My point is: AI has both uphills and downward valleys and cliffs. It might as well just accelerate you, which could be, towards your downfall as well. Its recommended to keep an eye while driving and not drive too fast.

AI companies might be like car companies which don't offer a brake pedal.

dathinab

an hour ago

> I don't understand how Codex can blunder so badly.

because they trust the AI too much (and seem to be fin with acting knowingly negligent)

the problem is

- AI tends to produces very convincing looking code, even if fully wrong

- AI does mistakes of kinds no human would do, at least no human who is also able to write convincing looking code

- code reviews are hard, a lot of devs, including senior devs, put a lot of implicit trust into the co-worker behaving "sane and non malicious". But AIs behave sometimes not so sane and in a way (wrt. trying to be convincing). In the worst case in ways which if it where a human you might consider to be them trying malicious sabotage the product

Like a "dump" example from work:

- AI randomly removes a HTML element id while doing other changes in jsx/react

- the PR has a lot of changes, the id removal line looks innocent, like some on the fly cleanup

- human reviewers have the bad tendency to often not look too much at deleted lines, only if they need reference to how a new line was before (but it's only a deleted line and no new line)

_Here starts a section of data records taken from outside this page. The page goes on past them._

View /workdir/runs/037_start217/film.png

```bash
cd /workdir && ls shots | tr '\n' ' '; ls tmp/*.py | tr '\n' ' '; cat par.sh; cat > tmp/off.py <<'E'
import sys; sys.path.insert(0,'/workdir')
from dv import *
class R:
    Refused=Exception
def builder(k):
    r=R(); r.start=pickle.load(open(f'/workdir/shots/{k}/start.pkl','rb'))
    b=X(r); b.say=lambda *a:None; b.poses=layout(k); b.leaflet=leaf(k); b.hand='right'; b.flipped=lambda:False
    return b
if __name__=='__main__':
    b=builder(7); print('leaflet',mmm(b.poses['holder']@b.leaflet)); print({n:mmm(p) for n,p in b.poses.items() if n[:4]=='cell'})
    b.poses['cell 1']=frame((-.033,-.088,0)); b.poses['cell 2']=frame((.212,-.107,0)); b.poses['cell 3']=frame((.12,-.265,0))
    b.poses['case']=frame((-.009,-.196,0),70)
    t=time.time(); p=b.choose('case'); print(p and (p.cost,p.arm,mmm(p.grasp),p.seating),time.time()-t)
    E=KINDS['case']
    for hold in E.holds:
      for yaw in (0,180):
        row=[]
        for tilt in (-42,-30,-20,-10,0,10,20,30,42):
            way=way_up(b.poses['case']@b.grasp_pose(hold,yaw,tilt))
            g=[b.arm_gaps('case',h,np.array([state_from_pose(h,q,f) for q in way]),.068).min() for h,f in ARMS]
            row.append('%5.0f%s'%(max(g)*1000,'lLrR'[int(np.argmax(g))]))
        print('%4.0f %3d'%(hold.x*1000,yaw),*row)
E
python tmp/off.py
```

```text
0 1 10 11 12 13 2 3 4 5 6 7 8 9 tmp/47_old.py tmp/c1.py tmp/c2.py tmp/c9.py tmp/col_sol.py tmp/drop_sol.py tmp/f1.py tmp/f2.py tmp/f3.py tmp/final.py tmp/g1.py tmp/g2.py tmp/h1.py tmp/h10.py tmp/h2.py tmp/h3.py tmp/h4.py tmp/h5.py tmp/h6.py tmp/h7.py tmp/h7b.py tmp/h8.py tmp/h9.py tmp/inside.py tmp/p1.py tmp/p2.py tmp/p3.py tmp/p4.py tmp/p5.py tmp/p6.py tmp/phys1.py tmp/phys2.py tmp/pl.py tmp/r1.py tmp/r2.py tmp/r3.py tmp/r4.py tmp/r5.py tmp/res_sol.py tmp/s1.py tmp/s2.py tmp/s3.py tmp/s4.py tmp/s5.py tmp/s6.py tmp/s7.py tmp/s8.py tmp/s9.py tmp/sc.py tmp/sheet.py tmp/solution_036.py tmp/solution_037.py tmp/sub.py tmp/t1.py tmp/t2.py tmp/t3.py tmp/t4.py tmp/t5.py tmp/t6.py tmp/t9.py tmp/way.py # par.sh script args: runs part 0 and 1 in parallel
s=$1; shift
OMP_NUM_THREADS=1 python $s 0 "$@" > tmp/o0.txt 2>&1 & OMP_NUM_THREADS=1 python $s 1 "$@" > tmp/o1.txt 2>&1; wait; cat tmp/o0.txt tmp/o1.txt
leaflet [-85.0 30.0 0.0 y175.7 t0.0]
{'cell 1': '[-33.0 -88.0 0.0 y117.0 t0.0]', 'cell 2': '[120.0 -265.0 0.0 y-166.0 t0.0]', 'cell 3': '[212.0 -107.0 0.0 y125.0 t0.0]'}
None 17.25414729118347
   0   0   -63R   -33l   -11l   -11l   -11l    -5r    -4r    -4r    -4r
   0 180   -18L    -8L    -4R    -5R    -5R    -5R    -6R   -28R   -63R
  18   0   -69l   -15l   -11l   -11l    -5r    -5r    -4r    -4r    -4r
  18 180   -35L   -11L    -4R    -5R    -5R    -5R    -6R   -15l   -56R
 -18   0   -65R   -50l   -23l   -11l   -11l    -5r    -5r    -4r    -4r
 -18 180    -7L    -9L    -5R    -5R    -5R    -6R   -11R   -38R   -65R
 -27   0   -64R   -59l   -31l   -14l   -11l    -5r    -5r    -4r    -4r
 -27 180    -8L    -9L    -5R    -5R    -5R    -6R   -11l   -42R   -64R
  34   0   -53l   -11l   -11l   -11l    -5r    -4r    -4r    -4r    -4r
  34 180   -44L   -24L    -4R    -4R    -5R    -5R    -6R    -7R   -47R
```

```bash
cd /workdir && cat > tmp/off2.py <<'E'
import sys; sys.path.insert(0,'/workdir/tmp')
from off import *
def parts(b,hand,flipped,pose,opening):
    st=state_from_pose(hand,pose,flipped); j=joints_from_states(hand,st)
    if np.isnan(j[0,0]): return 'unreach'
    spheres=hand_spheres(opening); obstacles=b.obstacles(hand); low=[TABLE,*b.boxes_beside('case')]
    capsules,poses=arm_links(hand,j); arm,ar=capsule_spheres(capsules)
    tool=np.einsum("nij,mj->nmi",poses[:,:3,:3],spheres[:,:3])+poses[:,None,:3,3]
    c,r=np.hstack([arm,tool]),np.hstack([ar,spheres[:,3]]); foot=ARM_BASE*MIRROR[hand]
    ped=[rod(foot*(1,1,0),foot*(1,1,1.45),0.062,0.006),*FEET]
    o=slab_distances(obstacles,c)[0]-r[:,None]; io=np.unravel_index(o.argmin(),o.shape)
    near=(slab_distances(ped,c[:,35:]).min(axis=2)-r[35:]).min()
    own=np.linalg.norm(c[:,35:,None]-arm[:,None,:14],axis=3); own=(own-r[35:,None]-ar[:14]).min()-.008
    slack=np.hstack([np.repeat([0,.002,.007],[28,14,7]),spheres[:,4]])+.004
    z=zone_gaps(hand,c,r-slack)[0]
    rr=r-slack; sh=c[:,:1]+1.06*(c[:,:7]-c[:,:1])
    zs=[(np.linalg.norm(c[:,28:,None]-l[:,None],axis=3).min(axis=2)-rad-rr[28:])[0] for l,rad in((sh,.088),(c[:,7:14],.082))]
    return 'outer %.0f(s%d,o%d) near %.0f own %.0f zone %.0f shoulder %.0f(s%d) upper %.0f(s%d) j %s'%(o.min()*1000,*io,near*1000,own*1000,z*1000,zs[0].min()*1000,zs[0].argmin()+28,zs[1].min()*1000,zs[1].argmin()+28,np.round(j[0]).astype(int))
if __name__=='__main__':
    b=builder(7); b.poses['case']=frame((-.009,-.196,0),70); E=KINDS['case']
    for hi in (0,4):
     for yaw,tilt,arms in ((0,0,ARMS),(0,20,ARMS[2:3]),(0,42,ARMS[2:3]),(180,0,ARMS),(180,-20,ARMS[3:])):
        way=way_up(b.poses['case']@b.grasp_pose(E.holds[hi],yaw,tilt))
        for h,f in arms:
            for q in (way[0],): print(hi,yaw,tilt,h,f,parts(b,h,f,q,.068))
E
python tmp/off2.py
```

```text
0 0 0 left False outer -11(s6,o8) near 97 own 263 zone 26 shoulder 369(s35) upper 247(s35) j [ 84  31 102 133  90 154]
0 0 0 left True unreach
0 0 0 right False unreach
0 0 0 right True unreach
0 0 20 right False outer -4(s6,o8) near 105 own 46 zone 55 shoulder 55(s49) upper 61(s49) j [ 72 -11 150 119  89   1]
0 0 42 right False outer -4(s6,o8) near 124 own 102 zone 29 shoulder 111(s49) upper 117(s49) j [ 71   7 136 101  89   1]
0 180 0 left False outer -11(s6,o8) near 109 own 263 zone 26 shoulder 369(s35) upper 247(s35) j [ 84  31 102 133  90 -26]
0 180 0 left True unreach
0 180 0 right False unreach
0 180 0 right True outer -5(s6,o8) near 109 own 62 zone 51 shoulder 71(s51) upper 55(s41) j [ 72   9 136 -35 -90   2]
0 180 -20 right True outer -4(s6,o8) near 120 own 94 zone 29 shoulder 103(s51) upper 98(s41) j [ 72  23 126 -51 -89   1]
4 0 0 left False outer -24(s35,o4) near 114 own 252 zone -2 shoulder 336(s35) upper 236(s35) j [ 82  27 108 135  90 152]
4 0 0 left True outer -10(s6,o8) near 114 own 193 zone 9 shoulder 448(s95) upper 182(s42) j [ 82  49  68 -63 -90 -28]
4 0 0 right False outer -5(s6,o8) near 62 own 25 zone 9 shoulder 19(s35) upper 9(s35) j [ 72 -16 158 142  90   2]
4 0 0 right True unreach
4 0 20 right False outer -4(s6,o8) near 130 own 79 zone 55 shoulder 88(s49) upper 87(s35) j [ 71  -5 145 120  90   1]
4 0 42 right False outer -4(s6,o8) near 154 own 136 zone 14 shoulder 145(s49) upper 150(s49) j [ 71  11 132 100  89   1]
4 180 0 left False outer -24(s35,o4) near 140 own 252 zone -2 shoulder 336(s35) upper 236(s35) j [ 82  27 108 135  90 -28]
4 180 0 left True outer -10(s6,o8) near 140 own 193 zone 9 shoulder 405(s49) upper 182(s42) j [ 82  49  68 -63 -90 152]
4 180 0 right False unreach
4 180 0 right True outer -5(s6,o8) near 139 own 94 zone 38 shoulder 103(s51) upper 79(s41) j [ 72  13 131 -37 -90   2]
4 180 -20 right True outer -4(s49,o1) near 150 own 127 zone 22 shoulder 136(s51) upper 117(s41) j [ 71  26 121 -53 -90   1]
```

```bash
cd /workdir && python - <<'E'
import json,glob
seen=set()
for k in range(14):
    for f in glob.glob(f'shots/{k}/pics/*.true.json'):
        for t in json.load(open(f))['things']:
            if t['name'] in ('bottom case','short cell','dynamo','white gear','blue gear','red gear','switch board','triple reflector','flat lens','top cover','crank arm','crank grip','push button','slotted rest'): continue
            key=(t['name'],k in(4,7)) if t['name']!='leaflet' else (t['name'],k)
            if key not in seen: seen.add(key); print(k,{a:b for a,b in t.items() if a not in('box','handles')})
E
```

- you don't expect humans to randomly without reason delete important properties of components when changing other things

- you maybe would still have found it, but it's a emergency fix for a production issue

- it happens to miss integration tests, but happens to still matter a lot for one specific important for complicated reasons not properly tested flow (similar people tend to not test logging too much, at best the presence of needed info but hardly ever the absence of noise)

PunchyHamster

an hour ago

> I don't understand how Codex can blunder so badly. I imagine that even if they would be using vibe-coding, surely they must have some good engineers. So why is there such severe bugs?

Because it was deemed not Hard Enough task for real engineer to look at, so AI was sent to do it with no supervision, just checking the effects.

Also overly excessive logging is probably useful to them in chasing some of the edge cases, the cost to users doesn't matter in the slightest to them

supriyo-biswas

an hour ago

The truth of the matter is that any time that has been saved in writing the code must be spent on ensuring proper system design, reviewing the code, and most importantly of all, QA, which is an uncomfortable discussion for AI techbros who are peddling complete automation of the software profession.